La rénovation représente un vivier d’emplois, mais aussi un risque de tensions sur ces métiers

Petit exercice de prospective: à quoi ressemblera l’emploi en 2030? Dans un récent rapport, France Stratégie essaye d’anticiper sur les gros bouleversements en perspective. Avec la rénovation énergétique qui prend son envol, le secteur du bâtiment ne sera pas épargné. Oui, la transition écologique représente un sacré vivier d’emplois, mais elle annonce aussi de sérieuses tensions pour les métiers du bâtiment.

“Urgent, recherche diagnostiqueur immobilier.” “Pour le développement de son activité, recrute un conseiller énergétique.” “Ingénieur/technicien, poste à pourvoir immédiatement.” Plombier, plaquiste, couvreur, et on en passe. Ce type d’annonce risque de prospérer un peu plus encore dans l’avenir alors que certains métiers comme le diagnostic immobilier sont déjà en tension et peinent à recruter. Ce n’est guère rassurant, mais selon France Stratégie, l’organe de réflexion rattaché directement à Matignon “la majorité des métiers en tension aujourd’hui continuerait de l’être ou verrait leurs difficultés de recrutement s’aggraver d’ici 2030 en raison d’une faible attractivité”.

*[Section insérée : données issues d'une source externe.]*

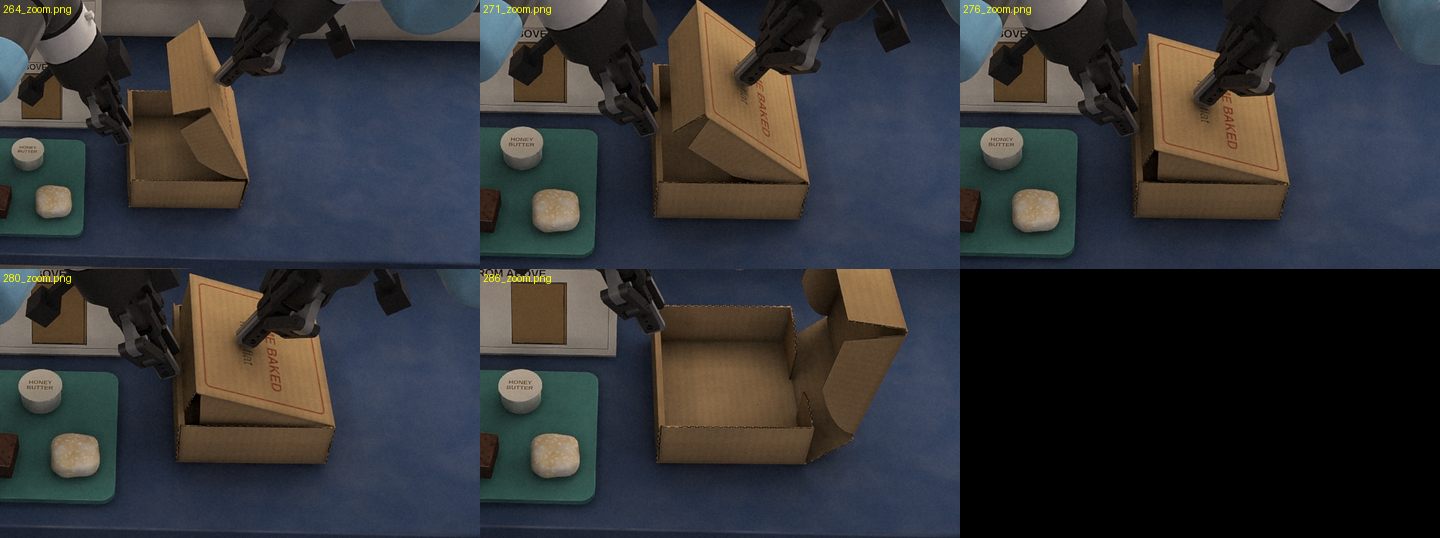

L’offre explose avec scénario bas-carbone

Nul besoin de sortir de Saint-Cyr, pour comprendre que la rénovation représente un énorme réservoir d’emplois pour la prochaine décennie. On s’en doutait un peu. La construction, comme les activités de conseil, d’ingénierie ou d’architecture figurent parmi les secteurs les plus dynamiques selon France Stratégie. A l’échelle du secteur du BTP, les auteurs du rapport prédisent “une forte croissance” avec quelque 190.000 créations d’emplois entre 2019 et 2030, dont une bonne proportion de cadres. Des estimations à prendre avec des pincettes toutefois, car selon les mesures en faveur de la transition écologique, elles pourraient bien voler en éclats.

Dans le cas d’un scénario bas-carbone avec des mesures additionnelles pour doper la rénovation -comme cela semble se dessiner à l’heure actuelle-, “la construction (y compris les activités immobilières) serait encore plus dynamique, avec 126.000 emplois supplémentaires par rapport au scénario de référence”, poursuivent les auteurs du rapport. Et aussi 45.000 emplois en plus pour les activités juridiques et de conseil.

Dans le détail des métiers, France Stratégie estime que les métiers du second œuvre directement concernés par la vague de rénovations, pourraient enregistrer 27.000 créations de postes à horizon 2030. “D’autre part, les architectes et cadres du bâtiment – et dans une moindre mesure les techniciens – feraient partie des métiers les plus créateurs d’emplois, avec respectivement 58.000 et 27.000 emplois supplémentaires entre 2019 et 2030. La complexification des chantiers, les avancées technologiques et la nécessité de répondre à la fois aux exigences de confort et de durabilité favorisent, en effet, les emplois d’encadrement et de conception.” Là aussi, les créations de postes pourraient connaître une sérieuse inflation au gré des mesures prises pour accélérer la réduction des émissions de gaz à effet de serre.

Risque de pénurie de main d’œuvre

Plus d’emplois à pourvoir, mais aussi plus de tensions à venir. Car au-delà des nouveaux besoins générés par la transition écologique, il faudra bien remplacer ces dernières générations de baby-boomers qui partiront en retraite d’ici 2030. Ainsi dans le bâtiment comme dans d’autres secteurs, la grande majorité des nouvelles embauches se fera pour remplacer les seniors jeunes retraités.

France Stratégie craint donc des “déséquilibres potentiels” pour certains métiers. C’est le cas pour les ouvriers qualifiés du second œuvre en première ligne de la rénovation énergétique: les jeunes qui débarquent sur le marché du travail ne permettraient de remplacer que six postes sur dix. Cela vaut pour le second œuvre mais aussi pour les autres activités liées à la rénovation. Ouvriers qualifiés du gros œuvre, cadres, agents de maîtrise ou techniciens du BTP, figurent également parmi les métiers avec les plus forts déséquilibres à horizon 2030.

De quoi peut-être interroger alors que la rénovation est promise à une accélération avec des millions de chantiers à absorber en quelques années pour éradiquer ces fameuses passoires énergétiques. Le rapport de France Stratégie pointe du doigt un autre écueil: pour réussir cette ambitieuse transition, il faudra aussi apaiser les tensions auxquels sont soumis les différents métiers indispensables à cette rénovation.

“Les Métiers en 2030”, Rapport du groupe Prospective des métiers et qualifications, France Stratégie/Dares, mars 2022.